Diplomatic illness is the practice amongst diplomats and government ministers of feigning illness, or another debilitating condition, to avoid engaging in diplomatic or social engagements.[1] The excuse of ill-health is designed to avoid formally offending the host or other parties.[2][3] The term also refers to the period during which the "diplomatic illness" is claimed to persist.
Examples
- General John J. Pershing, on his return in 1926 from unsuccessful negotiations between Peru, Bolivia and Chile and suffering from ill-health, was stated by his critics to have a "diplomatic illness".[4]
- During the Communist takeover in Czechoslovakia in 1948, foreign minister Jan Masaryk was thought to have a "diplomatic illness", as he stayed out of touch with many of his former foreign contacts.[5]
- A temporary absence of Bosnian Serb leader Ratko Mladic, at a time in 1995 when Bosnian Serb forces were withdrawing near Sarajevo under an agreement with NATO, was ascribed by some sources to "diplomatic illness".[6]

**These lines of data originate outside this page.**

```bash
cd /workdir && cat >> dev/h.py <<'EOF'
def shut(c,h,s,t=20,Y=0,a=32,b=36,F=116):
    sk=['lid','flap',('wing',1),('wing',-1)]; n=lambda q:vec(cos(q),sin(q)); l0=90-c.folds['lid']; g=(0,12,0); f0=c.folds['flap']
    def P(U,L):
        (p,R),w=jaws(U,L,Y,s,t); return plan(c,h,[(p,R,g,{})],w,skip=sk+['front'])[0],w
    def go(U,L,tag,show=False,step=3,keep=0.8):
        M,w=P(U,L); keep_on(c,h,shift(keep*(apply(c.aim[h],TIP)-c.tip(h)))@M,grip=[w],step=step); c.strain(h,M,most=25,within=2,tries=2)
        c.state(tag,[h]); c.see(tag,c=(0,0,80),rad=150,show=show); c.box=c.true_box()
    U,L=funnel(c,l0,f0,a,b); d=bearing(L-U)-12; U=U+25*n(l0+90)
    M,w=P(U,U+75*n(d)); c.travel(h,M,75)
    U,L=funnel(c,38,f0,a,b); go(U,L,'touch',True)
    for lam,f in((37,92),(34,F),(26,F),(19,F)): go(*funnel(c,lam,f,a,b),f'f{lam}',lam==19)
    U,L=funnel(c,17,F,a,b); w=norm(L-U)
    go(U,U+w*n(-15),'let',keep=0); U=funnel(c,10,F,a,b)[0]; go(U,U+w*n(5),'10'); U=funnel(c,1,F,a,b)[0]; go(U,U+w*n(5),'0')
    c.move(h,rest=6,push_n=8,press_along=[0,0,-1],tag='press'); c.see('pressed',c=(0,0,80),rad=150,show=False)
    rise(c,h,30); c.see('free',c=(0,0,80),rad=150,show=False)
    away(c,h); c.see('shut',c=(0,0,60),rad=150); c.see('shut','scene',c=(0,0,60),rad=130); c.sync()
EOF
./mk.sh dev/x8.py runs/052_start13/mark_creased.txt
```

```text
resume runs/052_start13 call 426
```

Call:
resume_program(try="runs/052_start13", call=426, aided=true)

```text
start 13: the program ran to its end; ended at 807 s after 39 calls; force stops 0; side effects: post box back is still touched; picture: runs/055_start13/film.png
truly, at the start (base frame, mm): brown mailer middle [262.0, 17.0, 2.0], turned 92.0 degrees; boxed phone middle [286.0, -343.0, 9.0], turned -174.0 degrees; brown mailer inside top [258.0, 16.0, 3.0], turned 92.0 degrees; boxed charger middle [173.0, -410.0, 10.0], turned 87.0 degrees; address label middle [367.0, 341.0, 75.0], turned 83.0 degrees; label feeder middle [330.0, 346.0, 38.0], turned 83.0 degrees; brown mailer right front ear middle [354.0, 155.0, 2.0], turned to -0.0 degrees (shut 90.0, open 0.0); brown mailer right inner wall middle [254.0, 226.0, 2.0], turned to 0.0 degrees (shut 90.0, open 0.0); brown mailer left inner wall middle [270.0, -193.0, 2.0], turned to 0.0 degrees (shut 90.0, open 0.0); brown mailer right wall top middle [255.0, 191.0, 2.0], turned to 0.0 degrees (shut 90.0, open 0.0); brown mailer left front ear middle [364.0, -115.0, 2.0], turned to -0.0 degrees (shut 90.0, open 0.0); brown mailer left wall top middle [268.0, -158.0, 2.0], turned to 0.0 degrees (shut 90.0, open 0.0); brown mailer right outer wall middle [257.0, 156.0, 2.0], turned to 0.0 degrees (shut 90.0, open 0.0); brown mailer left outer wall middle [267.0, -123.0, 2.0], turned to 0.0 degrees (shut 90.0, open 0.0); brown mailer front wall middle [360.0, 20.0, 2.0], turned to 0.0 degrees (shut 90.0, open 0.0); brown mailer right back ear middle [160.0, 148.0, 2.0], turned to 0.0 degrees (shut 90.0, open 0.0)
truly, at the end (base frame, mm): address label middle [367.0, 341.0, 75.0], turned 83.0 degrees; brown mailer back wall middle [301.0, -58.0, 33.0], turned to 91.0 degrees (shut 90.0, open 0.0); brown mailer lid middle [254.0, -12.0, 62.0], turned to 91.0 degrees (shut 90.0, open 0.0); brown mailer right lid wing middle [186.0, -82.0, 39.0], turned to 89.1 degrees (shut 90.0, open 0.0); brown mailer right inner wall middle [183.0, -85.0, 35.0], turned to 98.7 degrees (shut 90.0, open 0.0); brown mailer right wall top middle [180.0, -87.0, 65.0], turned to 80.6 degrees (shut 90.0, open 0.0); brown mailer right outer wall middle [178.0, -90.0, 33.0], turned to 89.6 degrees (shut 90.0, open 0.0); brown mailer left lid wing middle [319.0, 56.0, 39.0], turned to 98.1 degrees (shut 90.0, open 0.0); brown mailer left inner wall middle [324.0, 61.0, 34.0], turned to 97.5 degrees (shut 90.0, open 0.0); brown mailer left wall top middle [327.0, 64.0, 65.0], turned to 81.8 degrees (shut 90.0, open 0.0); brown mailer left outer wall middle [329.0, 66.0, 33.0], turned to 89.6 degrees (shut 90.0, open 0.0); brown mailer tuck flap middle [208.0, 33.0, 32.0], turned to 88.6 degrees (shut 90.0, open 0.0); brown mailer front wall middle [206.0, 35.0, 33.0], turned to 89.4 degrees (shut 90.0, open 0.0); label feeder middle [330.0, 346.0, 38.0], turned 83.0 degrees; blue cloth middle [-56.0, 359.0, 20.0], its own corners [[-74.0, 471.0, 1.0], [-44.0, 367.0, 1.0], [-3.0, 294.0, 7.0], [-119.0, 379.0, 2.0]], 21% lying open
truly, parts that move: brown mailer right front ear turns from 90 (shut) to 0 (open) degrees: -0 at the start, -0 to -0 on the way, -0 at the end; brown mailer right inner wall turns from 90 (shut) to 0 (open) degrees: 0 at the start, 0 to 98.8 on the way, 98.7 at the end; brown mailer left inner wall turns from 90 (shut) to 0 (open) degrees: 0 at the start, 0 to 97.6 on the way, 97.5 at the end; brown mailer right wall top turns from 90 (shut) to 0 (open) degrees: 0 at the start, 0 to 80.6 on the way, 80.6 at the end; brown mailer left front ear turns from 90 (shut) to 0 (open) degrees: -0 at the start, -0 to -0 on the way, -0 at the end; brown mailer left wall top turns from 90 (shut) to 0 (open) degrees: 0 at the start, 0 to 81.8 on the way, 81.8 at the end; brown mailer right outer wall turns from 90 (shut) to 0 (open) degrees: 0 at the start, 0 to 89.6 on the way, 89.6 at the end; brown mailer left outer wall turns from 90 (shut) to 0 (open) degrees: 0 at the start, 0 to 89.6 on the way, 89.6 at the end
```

- Boris Yeltsin, the then leader of the Russian Federation, was sometimes claimed to be invoking "diplomatic illness". One occasion was in 1994 on the outbreak of the First Chechen War;[7] another coincided with a 1998 summit meeting of the Commonwealth of Independent States,[8] and another was in 1999 when he was due to sign a treaty with Belarus ian leader Alexander Lukashenko.[9] The allegations were dubious, as Yeltsin suffered from repeated genuine bouts of ill-health.[9]
- Polish leader Lech Kaczyński cited illness to avoid a Weimar Triangle meeting in the wake of a diplomatic dispute with Germany in 2006.[10]
Related terms
- William Gladstone referred to a "diplomatic cold" as an alternative to declining a social engagement outright.[7]
- Neville Chamberlain is reported to have contracted "diplomatic gout" in 1938.[7]